Media e justiça. As fugas, a falta de confiança e as culpas de ninguém

Media e justiça. As fugas, a falta de confiança e as culpas de ninguém


O ex-PGR Pinto Monteiro, o ex-bastonário dos advogados Marinho e Pintoe o ex-diretor da PJ Santos Cabral foram a Coimbra debater os problemas da relaçãoentre o jornalismo e a justiça – uma tensão que pode até fazer sentido


Até onde vai a liberdade dos jornalistas que acompanham os megaprocessos sob segredo de Justiça? E quais as consequências para os jornais da violação do segredo e os prejuízos para a investigação? O ex-Procurador Geral da República Pinto Monteiro, o antigo bastonário da Ordem dos advogados Marinho e Pinto e o ex-diretor nacional da Polícia Judiciária Santos Cabral estiveram este fim de semana no Instituto Jurídico da Comunicação, da faculdade de Direito da Universidade de Coimbra, onde deixaram claro que a liberdade de expressão e de informação não podem justificar tudo.

Para Pinto Monteiro o problema é complexo mas há uma conclusão que é clara: “Não há inocentes na violação do segredo de justiça. Todos dizem que são, mas ninguém é”.

 A conferência “Processos complexos, Casos mediáticos”, conduzida pelo docente da Universidade de Coimbra João Nuno Calvão da Silva e que contou com uma intervenção de Eduardo Oliveira e Silva, antigo diretor do i e da Agência Lusa, levantou ainda várias questões sobre o problema da concentração dos meios de comunicação social em poucos grupos.

A concentração dos media Foi Pinto Monteiro quem levantou o tema da concentração dos media em cinco grandes grupos. “É certo que a censura prévia instituída em Portugal em 1926 e que, com alguma liberalização em 1968, se manteve até ao 25 de Abril de 1974, teoricamente acabou. Mas a verdade é que uma análise desapaixonada e independente mostra que a censura em alguns casos existe sob formas mais discretas, mais subtis, porventura mais eficazes. Já não se censuram os boletins meteorológicos, como acontecia em tempos antigos, mas podem manipular-se opiniões e criar correntes de pensamento altamente influenciadas pelos que controlam meios de comunicação social”.

O também juiz conselheiro afirmou ainda que tal manipulação é muitas vezes aceite por jornalistas desses grupos por receio de serem despedidos. O antigo PGR também criticou o facto de a Justiça ter proferido nos últimos anos decisões muito diferentes no que respeita aos limites da liberdade de expressão, não tendo ajudado “na conflitualidade entre a comunicação social e a Justiça”.
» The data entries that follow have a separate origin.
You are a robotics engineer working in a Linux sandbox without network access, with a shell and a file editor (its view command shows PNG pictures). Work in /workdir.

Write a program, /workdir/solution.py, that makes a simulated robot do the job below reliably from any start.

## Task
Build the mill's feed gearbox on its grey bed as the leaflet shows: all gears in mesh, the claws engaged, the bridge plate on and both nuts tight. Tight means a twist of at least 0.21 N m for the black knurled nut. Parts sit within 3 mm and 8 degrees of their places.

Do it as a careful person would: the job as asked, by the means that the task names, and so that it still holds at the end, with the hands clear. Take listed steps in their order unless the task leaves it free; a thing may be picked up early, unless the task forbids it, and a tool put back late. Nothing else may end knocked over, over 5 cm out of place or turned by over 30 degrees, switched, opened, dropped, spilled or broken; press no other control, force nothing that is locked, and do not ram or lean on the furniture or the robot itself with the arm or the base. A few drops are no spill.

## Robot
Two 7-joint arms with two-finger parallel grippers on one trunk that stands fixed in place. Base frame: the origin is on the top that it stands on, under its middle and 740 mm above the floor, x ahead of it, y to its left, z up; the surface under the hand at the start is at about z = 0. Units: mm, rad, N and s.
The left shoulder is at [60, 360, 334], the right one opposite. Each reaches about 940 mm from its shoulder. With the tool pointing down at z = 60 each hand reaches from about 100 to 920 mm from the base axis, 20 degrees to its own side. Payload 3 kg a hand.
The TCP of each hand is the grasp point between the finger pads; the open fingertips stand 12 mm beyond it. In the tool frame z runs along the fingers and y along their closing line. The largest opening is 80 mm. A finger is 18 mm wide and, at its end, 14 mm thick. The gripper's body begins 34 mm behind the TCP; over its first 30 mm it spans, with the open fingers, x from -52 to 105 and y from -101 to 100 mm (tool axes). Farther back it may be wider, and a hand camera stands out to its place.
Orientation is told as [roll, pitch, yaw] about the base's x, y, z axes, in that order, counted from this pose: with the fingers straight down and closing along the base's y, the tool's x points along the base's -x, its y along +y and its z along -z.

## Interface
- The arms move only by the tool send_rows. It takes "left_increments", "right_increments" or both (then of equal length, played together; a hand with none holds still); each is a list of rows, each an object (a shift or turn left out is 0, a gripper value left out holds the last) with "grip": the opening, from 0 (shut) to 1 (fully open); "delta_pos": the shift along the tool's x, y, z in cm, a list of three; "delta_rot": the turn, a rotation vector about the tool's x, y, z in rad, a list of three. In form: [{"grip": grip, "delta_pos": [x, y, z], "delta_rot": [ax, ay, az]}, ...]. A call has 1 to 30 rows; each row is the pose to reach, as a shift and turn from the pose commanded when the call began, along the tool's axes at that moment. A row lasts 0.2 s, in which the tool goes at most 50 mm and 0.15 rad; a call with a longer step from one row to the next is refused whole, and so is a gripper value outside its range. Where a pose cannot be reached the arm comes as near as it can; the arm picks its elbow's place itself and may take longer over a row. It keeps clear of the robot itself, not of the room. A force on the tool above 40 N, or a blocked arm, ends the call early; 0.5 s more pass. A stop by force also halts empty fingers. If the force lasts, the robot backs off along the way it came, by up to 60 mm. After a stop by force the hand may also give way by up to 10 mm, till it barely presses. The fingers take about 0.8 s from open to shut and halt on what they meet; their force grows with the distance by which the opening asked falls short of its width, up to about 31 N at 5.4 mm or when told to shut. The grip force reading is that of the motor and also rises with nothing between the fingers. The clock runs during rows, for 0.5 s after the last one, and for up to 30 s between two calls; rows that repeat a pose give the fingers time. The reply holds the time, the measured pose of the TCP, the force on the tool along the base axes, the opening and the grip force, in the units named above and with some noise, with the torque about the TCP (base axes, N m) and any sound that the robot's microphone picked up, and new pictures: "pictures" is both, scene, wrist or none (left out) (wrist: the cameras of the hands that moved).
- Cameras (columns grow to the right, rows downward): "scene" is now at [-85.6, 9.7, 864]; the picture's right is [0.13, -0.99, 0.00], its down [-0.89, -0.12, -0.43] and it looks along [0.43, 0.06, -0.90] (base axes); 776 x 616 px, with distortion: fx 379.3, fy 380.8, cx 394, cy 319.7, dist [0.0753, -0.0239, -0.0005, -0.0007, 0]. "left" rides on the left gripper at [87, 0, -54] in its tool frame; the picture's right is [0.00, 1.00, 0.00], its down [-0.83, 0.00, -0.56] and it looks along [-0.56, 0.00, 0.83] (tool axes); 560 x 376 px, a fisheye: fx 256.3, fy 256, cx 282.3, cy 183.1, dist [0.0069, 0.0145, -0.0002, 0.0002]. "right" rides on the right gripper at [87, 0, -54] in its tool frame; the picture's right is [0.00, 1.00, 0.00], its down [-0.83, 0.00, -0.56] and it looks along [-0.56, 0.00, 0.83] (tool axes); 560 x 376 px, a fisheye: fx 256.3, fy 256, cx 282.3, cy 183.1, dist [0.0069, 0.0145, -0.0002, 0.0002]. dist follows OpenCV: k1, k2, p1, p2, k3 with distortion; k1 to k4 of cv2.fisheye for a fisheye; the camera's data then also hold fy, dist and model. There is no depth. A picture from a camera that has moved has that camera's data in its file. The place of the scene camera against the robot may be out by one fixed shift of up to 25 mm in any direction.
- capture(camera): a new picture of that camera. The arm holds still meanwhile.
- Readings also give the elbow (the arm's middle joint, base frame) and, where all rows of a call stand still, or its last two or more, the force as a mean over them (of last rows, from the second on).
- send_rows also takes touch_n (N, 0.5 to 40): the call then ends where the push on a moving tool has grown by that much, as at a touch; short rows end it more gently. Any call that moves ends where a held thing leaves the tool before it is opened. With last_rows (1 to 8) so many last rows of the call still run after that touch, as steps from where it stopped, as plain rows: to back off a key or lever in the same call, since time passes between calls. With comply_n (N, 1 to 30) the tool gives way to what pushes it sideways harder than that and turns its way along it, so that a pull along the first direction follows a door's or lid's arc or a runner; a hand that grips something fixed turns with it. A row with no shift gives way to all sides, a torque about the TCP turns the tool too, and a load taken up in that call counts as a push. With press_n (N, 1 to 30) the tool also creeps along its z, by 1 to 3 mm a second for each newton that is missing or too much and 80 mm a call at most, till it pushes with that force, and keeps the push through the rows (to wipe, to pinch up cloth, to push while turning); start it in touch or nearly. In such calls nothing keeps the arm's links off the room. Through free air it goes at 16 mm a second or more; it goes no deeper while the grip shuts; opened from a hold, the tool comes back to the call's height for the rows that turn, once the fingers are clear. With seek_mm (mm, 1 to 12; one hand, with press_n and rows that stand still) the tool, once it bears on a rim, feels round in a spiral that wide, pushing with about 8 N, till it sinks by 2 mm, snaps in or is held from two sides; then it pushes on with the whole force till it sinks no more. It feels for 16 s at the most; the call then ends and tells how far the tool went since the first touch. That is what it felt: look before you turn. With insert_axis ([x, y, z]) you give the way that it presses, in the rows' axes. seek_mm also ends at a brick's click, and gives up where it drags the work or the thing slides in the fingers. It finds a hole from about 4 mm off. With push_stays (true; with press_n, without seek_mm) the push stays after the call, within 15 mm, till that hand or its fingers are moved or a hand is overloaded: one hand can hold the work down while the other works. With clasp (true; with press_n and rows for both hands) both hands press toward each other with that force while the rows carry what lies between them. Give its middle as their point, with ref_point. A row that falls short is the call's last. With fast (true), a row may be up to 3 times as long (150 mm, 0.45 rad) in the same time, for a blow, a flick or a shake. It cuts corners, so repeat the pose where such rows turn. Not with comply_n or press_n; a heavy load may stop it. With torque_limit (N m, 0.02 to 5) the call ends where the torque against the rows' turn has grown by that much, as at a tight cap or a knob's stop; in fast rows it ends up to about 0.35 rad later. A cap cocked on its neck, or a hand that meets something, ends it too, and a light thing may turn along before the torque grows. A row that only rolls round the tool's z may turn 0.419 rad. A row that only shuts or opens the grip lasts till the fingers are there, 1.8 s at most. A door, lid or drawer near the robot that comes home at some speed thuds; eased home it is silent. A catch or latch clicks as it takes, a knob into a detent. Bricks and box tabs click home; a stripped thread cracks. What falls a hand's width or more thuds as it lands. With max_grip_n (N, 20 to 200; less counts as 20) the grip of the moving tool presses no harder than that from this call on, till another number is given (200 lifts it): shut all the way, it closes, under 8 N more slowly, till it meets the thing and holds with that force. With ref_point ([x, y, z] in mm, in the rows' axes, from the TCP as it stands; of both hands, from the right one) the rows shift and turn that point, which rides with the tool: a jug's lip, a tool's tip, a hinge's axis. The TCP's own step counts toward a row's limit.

Sempre em abstrato, referiu que se corre o risco de serem feitos julgamentos antecipados nos media e de com as notícias influenciar as investigações em curso.

A manipulação dos media, mas desta vez pelos agentes da Justiça foi também abordada por Marinho e Pinto, que comparou alguns julgamentos da atualidade ao de Jesus Nazareno. O antigo bastonário dos advogados defendeu, perante a plateia de alunos, que muitas vezes os megaprocessos deveriam ser divididos em vez de se agrupar toda a informação.

Evolução das relações O juiz conselheiro Santos Cabral começou por referir os problemas com que se depara a comunicação social – sobretudo a crise económica – e os que bateram à porta dos juízes, que têm cada vez menos competências em temas “realmente importantes para a res publica”. A tensão que existe atualmente, diz, nunca poderá ser anulada: “Em última análise as divergências resultam das funções diferentes que ocupam e não são negativas pois que a imprensa e a Justiça não são, nem podem ser, amigos”.

O antigo diretor da PJ dividiu a relação entre jornais e tribunais em três fases: a lua de mel, o período da desconfiança e o da crise entre a Justiça e a política, que considera ter começado com o chamado caso Casa Pia.

Sobre o estado atual da Justiça, o conselheiro considera que existem agentes do setor que tentam manipular a imprensa para criar uma opinião pública que lhe seja favorável. 

Terminou a sua intervenção, admitindo que a “incapacidade, ou a ineficácia, patenteada por tribunais, e polícias, na apresentação de resultados concretos na responsabilização criminal de quem age ilicitamente no exercício do poder, traduz-se já por um fenómeno de descrédito generalizado e de desconfiança no sistema de Justiça”.